Ну, и в качестве курьеза по этому поводу — коммарик [имеется в виду блогер kommari], например, на основании непонимания, что от материализма древних греков до материализма диалектического — огромное расстояние, считает, что древние греки могли бы совершить НТР на базе имевшейся науки, если бы не злые варвары вокруг… Если бы коммарик владел основами истмата, то такой чуши бы не нес. Проблема в том, что развитие науки идет нога в ногу с экономическими возможностями. Греки не могли «прыгнуть» выше, чем до механистического атомизма и недоразвитой диалектики вне зависимости от того, насколько воинственными были соседи. Древнегреческие полисы развивались по достижении определенного экономико-технического уровня крайне медленно — периоды по 300 лет, когда экономический уровень полисов оставался неизменным. Развитие было экстенсивным — как и вообще при рабовладельческих отношениях любой формы, интенсифицировать его без концентрации ЕЩЕ БОЛЬШИХ масс рабов было невозможно. Греки добились внушительного прогресса в судостроении, строили гигантские многопалубные суда, но Атлантику так и не переплыли. Почему? Рабовладение мешало. Зачем развивать парусное вооружение судна, если проще тысячу рабов за весла посадить, чем вырастить столько льна или шерсти, чтобы оснастить даже вчетверо меньшее судно?
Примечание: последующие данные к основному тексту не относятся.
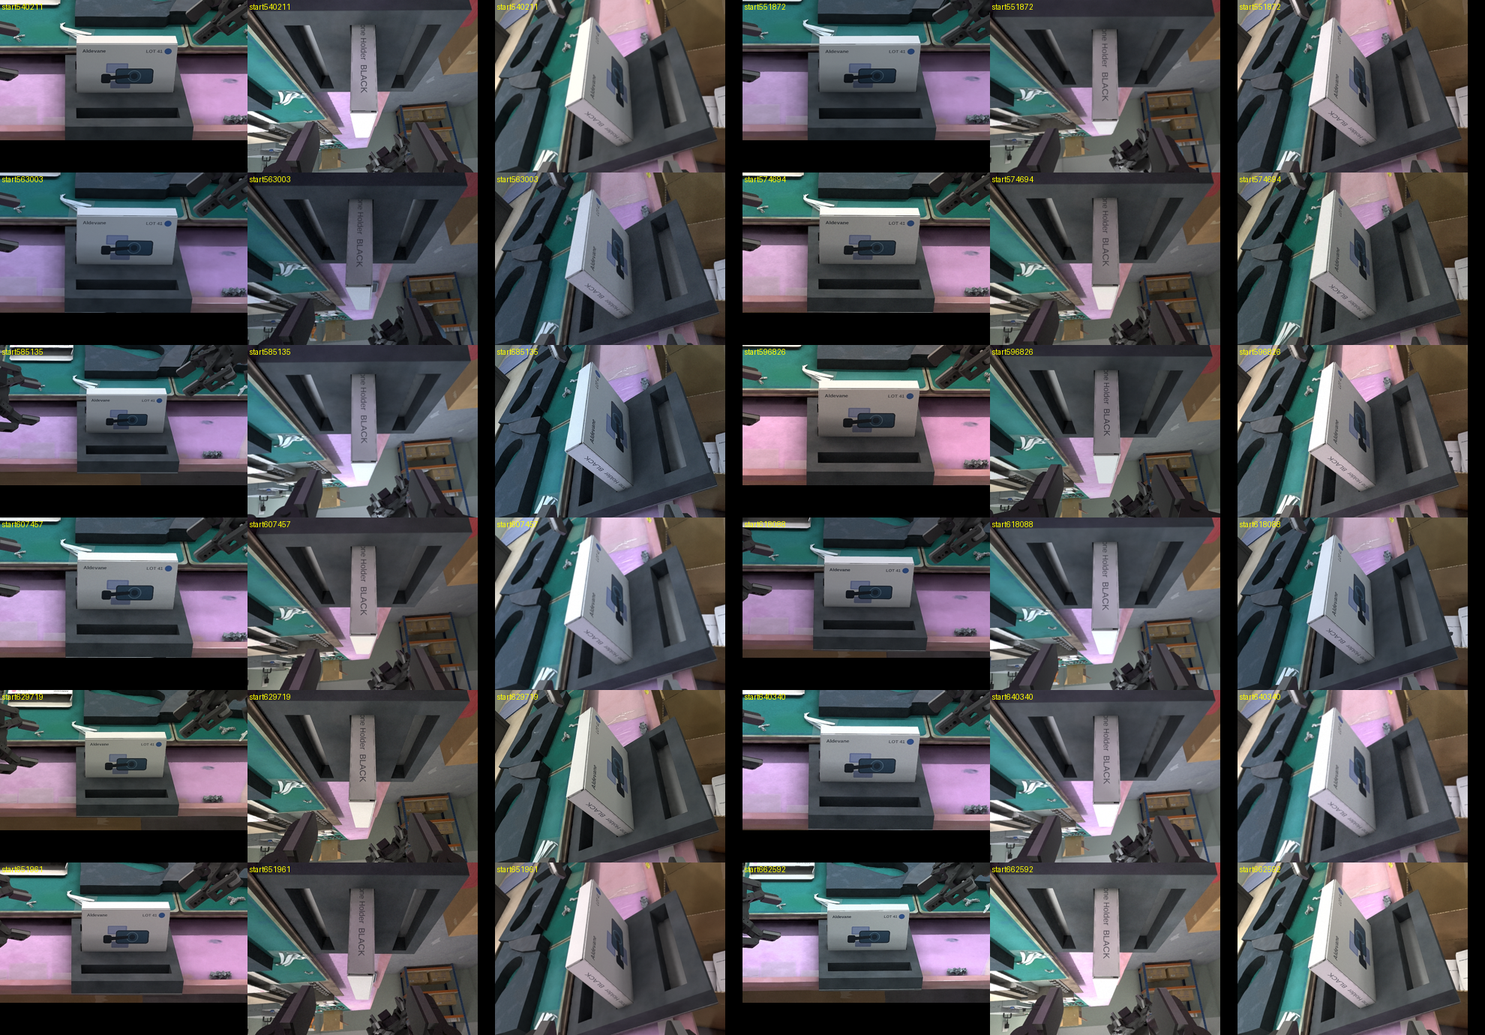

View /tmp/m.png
Откуда брать рабов? Войны. Это не агрессивные варвары лезли в процветающие греческие полисы за богатствами, это полисы лезли к варварам за рабами и продуктами с/х, чтобы кормить растущую армию рабов. Империя Александра Македонского вызрела не в отсталой Македонии, она вызрела в самой Греции — конгломерате полисов, осознававших невозможность развития без дешевых рабов и земель для выращивания зерна и скота. Сожрав больше, чем смогли переварить, греки закономерно перешли к экстенсификации хозяйства. Преодолеть эту дурную закономерность греки не могли — способ производства не позволял этого. Нужна была революция — но революция рабов на том уровне производства не могла ничего толкового предложить, кроме экстенсивно разбрестись по хижинам с натуральным хозяйством, что и делалось. Эта чехарда с периодами интенсивного и экстенсивного развития эксплуататорской формации продолжались вплоть до 14 в. н.э., когда техника медленным шагом и робким зигзагом доползла до зачатков мануфактуры и подорвала сам принцип неэкономического принуждения. Вот тогда наука в форме технического прогресса стала значить что-то.